JAKARTA, JakartaHype.com - Bogor sering jadi kota yang dijadikan destinasi wisata bagi banyak orang karena suasana yang sejuk, rindang dan banyak pilihan tempat wisata. Salah satu destinasi yang menarik perhatian adalah Istana Bogor yang dikenal dengan keberadaan rusa jenis axis-axis sebagai ikon utamanya. Meskipun hanya bisa menikmati keindahan Istana dari luar, namun pengunjung tetap bisa berinteraksi dengan rusa axis-axis atau rusa totol.
Menariknya, rusa totol ini kerap kali berdiri di dekat pagar Istana sehingga sering mendatangkan pengujung untuk sekedar berfoto atau melihatnya secara dekat.

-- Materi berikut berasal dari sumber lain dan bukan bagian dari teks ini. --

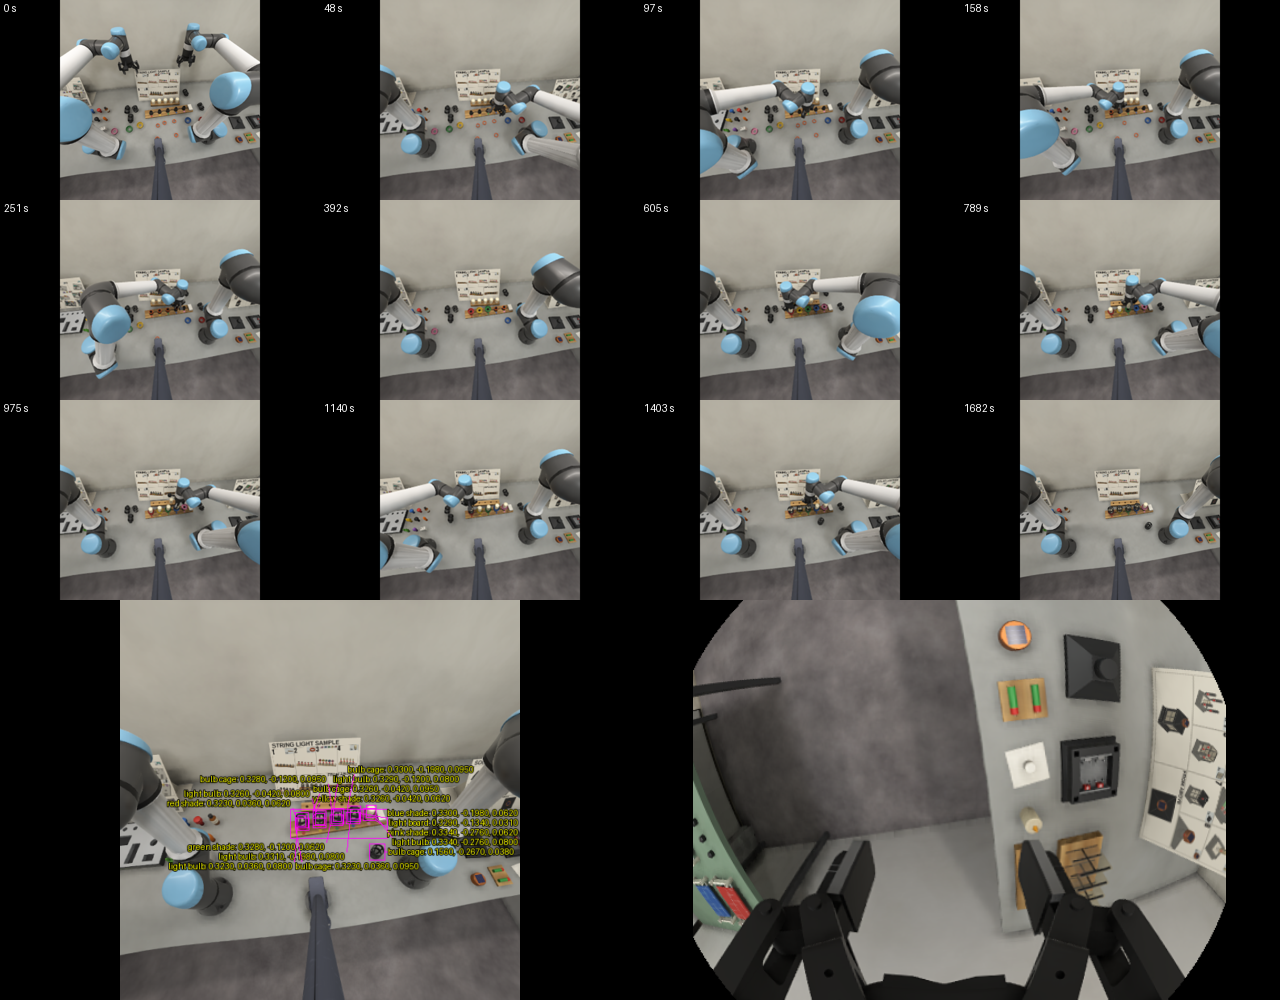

Melansir dari laman Sekretariat Negara, ternyata rusa di Istana Bogor terdapat sekitar lebih dari 800 ekor rusa.
Awalnya rusa totol ini pertama kali dibawa oleh Gubernur VOC Sir Thomas Stamford Raffless dari daerah perbatasan India dan Nepal pada tahun 1814. Adapun jumlah lebih dari 800 ekor tersebut karena rusa-rusa ini telah berkembang biak di halaman Istana dengan luas sekitar 28,4 hektar.
Seiring meningkatnya populasi rusa di Istana Bogor, sebagian di antaranya disalurkan ke berbagai penangkaran serta lembaga swasta dan pemerintah. Langkah ini dilakukan untuk menjaga keseimbangan populasi dan memastikan ketersediaan rumput sebagai pakan tetap terjaga.
Rusa jenis axis-axis yang menjadi ikon Istana Bogor ini memang terlihat jinak, namun sejatinya merupakan satwa liar. Oleh karena itu, pengunjung hanya dapat berinteraksi dari luar pagar demi menjaga keamanan. Rusa-rusa ini masih memiliki naluri alami dalam mendeteksi ancaman, meski sudah terbiasa dengan kehadiran manusia. Dulu, pengunjung biasanya dapat memberi makan berupa wortel yang dijual di sekitar kawasan istana. Namun kini Pemerintah Kota Bogor sudah menghimbau untuk tidak memberi makan rusa guna mencegah penyakit infeksi penyakit mulut dan kuku (PMK) terhadap rusa di istana.